Only an email

When I sat down in my seat in a tiny airplane on my way to EWR, my heart stopped for a second. All the memories of the US customs came rushing back to me. The mean custom officers – usually frustrated males – with their dark uniforms, with their shiny badges, their tired eyes and mean voices. Asking what your business was, what you were trying to do here, who you’re staying with and why, how you are supporting yourself and after long deep breaths and many silent considerations, they either give you a stamp… or they order you into another room in which you sit quietly with another somewhat 40 nervous people, children screaming, the guy next to you looking like he’s about to pass out and you hear the clock ticking. Every now and then you hear them calling a name and they look at you, gesturing to follow them and someone follows them very slowly, pale and sweating (but that is a totally different story that at some other time I will tell you about).

After a couple movies, some dinner, a snack, some tea, some music, some reading, some sudoku, countless times checking the distance we yet have to overcome before landing and the pilot finally announcing that they are reaching the EWR airport, I finally felt a sense of relief. Even happiness, until I thought about the customs again.

I was standing in line of a very – extraordinarily – frustrated custom officer, my hands were sweating and wee bit shakey when he asked me for my finger prints, I however managed not to pass out and I did as required. He slowly reached his stamp and ever so slowly pressed it down into my already worn and torn passport. He then reached for a pen and dated the expiration. I grabbed all my things, looked him into his weary eyes and started to smile. I said, ‘thank you sir, thank you very much’ and off I was. The only thought I had then, was, “this is the VERY last time, I will have to do this…” – although A and I had no specifics then, it was just a very very very happy thought.

I practically ran to the assembly-luggage-line and as I approached I recognized my worn red suitcase. I grabbed it and almost fell over my own feet. Yes, the excitement set in. Another officer asked to see my passport and he looked at me and said, “You look very happy” and I smiled and nodded. I was indeed.
And then the doors opened to the EWR airport and I looked up and saw A standing on a balcony, he looked down and smiled at me. Yes, this is why I fell in love with A, because after 2 1/2 years of being with him, my heart still jumps when I see him and my heart overflows with joy and happiness knowing that he is there waiting for me.

The next day – 5.30 a.m.
See, jetlag was never any of my concerns. I was a happy camper and I thought I always will be. Not ever thinking about the lack of sleep, the lack of hunger, weird sleeping times, feeling exhausted and worn out… Well, I got all of that – the whole nine yards, which also led me to waking up at 5.30 on a Friday morning. I felt bad for A though, since he took the day off to be with me and since he was looking forward to sleeping in but since I was awake… He had to be awake too – of course.
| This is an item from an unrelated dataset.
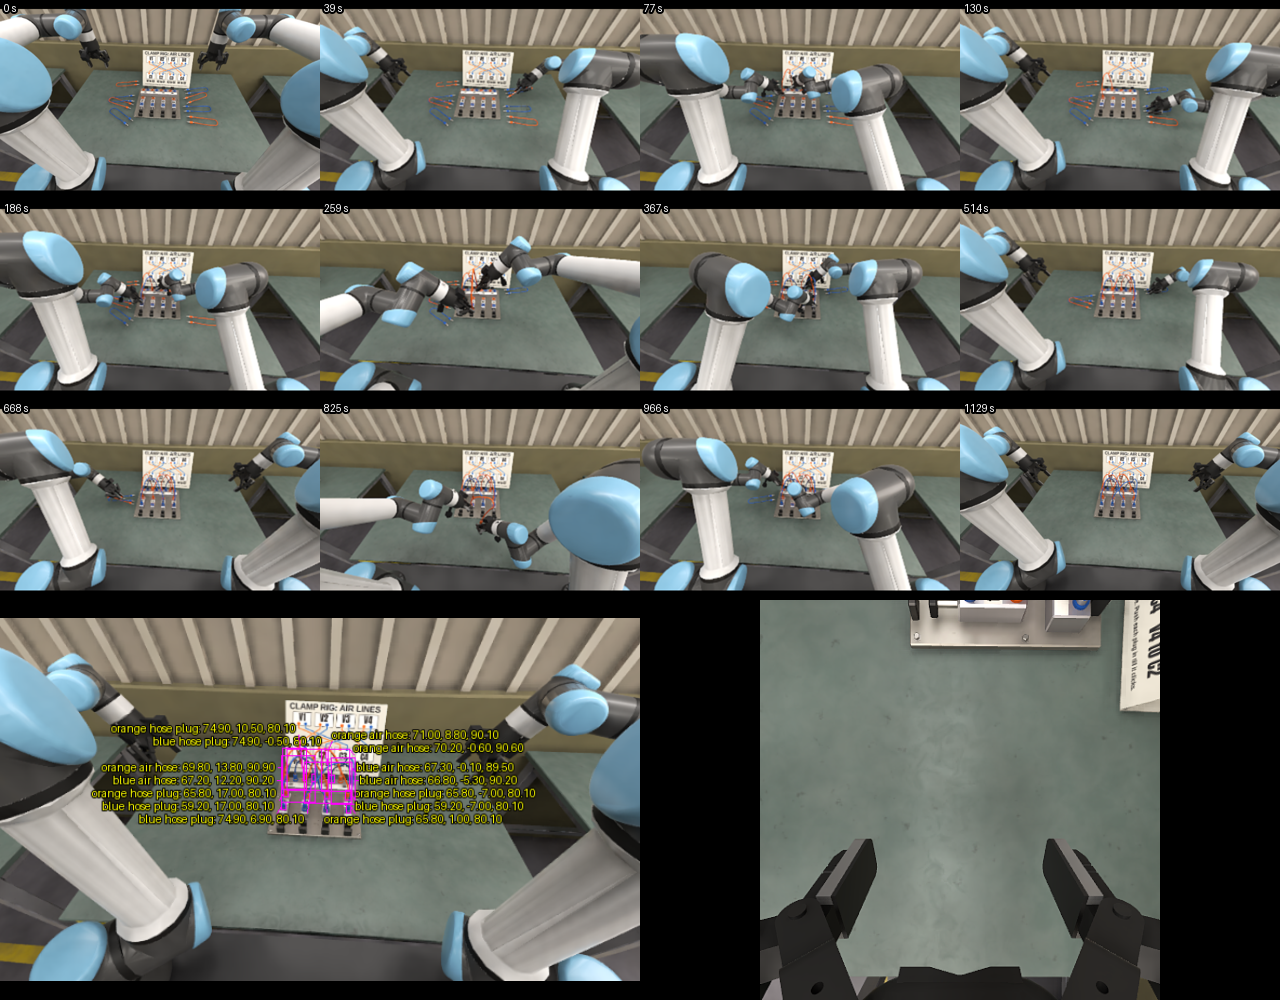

So we finally got up, got some coffee cooking, and checked our emails. This is a ritual. Neither A nor I would be functioning correctly without being able to check our emails first thing in the morning, not that anything special ever happens (although it might), it’s just part of our lives.

However this day A was anticipating a very important email to be in his inbox. A VERY IMPORTANT EMAIL, for A and I equally important. So important, it will just blow your mind (in a bit – that is – I will get to that soon, I promise).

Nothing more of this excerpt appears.